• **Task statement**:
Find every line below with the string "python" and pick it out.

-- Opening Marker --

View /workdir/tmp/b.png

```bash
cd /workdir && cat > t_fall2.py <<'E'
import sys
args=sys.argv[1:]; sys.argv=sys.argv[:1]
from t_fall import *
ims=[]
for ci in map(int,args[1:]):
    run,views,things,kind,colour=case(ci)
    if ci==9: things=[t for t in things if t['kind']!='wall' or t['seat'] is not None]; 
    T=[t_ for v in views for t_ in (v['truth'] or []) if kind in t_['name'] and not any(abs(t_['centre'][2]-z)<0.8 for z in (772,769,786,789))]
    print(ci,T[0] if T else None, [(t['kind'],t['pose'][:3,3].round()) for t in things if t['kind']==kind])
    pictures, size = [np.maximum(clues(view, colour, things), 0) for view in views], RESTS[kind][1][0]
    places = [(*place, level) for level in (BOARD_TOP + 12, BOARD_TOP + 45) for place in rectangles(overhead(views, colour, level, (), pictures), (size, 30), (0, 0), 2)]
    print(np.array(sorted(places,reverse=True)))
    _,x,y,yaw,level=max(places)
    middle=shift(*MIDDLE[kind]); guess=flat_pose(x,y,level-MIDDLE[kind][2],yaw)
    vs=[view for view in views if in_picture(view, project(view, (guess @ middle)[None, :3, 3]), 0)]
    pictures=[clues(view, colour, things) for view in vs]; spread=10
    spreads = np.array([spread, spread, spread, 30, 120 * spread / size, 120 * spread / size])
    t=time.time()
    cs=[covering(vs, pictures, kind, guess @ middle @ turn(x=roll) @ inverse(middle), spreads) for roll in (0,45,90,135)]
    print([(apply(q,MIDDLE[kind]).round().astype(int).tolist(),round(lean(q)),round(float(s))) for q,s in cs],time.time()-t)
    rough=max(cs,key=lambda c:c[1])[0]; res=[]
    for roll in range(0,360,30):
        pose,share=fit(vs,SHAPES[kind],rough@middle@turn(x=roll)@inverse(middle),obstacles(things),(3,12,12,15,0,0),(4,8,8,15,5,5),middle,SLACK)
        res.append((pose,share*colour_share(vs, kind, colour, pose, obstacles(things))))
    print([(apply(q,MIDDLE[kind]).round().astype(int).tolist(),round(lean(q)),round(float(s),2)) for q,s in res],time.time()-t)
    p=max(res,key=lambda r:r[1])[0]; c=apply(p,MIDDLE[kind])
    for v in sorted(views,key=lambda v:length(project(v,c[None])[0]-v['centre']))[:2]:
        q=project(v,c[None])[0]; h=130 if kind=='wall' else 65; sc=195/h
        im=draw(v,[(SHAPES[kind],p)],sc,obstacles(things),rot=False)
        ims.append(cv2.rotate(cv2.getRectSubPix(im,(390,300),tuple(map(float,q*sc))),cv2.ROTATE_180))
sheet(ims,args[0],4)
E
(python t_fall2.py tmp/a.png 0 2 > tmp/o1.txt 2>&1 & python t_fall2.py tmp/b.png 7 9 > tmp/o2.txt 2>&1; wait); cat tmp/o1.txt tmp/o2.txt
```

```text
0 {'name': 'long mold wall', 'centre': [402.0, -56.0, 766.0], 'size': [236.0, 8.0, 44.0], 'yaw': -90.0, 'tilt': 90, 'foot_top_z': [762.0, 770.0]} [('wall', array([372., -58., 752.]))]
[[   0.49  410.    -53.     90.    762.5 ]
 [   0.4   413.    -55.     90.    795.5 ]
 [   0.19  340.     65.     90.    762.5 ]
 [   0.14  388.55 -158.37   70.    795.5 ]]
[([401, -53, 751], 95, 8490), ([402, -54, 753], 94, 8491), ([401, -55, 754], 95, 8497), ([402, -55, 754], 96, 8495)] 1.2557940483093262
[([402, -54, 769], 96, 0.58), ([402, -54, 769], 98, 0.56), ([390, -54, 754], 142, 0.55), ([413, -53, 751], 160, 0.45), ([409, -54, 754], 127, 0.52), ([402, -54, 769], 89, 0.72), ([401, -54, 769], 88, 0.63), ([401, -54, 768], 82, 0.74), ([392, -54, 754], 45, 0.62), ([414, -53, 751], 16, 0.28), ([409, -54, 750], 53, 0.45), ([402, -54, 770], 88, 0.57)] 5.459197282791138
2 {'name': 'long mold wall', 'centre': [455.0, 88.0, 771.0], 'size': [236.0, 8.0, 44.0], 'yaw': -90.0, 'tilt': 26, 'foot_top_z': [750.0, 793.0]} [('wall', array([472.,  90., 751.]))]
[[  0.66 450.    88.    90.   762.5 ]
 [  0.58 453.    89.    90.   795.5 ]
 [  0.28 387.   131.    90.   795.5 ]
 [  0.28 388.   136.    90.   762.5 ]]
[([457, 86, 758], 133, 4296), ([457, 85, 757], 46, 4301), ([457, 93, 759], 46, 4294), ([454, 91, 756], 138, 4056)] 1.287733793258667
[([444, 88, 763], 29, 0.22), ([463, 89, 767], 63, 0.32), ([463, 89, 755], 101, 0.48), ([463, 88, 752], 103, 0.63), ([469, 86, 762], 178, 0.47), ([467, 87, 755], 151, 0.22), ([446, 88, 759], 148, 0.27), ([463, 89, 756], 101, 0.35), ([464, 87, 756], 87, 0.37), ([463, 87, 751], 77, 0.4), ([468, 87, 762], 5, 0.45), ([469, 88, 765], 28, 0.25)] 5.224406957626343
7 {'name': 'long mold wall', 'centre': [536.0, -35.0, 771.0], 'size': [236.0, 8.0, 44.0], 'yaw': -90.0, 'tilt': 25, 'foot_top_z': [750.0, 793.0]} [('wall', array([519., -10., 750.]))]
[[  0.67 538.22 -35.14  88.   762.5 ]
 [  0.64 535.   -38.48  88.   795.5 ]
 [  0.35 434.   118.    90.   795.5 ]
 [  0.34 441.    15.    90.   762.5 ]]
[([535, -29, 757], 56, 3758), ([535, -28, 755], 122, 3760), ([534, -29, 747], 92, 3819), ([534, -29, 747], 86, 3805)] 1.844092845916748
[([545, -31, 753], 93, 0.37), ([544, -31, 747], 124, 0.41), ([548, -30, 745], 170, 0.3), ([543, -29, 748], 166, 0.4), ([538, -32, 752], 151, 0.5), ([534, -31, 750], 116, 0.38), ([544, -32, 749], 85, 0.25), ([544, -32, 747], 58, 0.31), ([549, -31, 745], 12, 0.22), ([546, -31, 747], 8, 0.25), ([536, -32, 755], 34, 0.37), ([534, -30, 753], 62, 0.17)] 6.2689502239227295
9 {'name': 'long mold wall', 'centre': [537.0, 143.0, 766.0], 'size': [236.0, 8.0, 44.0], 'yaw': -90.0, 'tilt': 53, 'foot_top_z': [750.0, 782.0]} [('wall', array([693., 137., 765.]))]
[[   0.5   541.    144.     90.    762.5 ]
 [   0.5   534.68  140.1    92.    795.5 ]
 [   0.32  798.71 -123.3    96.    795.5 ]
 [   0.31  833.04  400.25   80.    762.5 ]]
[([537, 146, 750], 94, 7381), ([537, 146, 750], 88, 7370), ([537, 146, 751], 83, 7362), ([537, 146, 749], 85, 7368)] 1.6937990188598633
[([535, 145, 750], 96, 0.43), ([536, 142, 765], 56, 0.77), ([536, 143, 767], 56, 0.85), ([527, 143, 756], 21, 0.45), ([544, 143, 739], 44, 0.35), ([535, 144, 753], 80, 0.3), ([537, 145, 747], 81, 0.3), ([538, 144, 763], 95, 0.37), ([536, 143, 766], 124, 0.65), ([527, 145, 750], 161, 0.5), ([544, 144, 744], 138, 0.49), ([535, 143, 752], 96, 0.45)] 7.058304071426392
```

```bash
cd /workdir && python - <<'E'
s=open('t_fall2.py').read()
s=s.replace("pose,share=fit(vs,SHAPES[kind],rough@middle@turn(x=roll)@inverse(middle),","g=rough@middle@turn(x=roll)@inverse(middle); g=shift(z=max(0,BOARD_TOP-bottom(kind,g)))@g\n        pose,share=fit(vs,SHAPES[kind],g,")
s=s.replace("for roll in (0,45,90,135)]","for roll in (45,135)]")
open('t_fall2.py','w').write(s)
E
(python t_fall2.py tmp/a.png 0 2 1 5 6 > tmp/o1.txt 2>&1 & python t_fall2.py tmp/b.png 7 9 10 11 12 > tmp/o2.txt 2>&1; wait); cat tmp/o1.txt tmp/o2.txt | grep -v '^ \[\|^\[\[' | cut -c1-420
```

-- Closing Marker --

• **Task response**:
(python t_fall2.py tmp/a.png 0 2 > tmp/o1.txt 2>&1 & python t_fall2.py tmp/b.png 7 9 > tmp/o2.txt 2>&1; wait); cat tmp/o1.txt tmp/o2.txt
cd /workdir && python - <<'E'
(python t_fall2.py tmp/a.png 0 2 1 5 6 > tmp/o1.txt 2>&1 & python t_fall2.py tmp/b.png 7 9 10 11 12 > tmp/o2.txt 2>&1; wait); cat tmp/o1.txt tmp/o2.txt | grep -v '^ \[\|^\[\[' | cut -c1-420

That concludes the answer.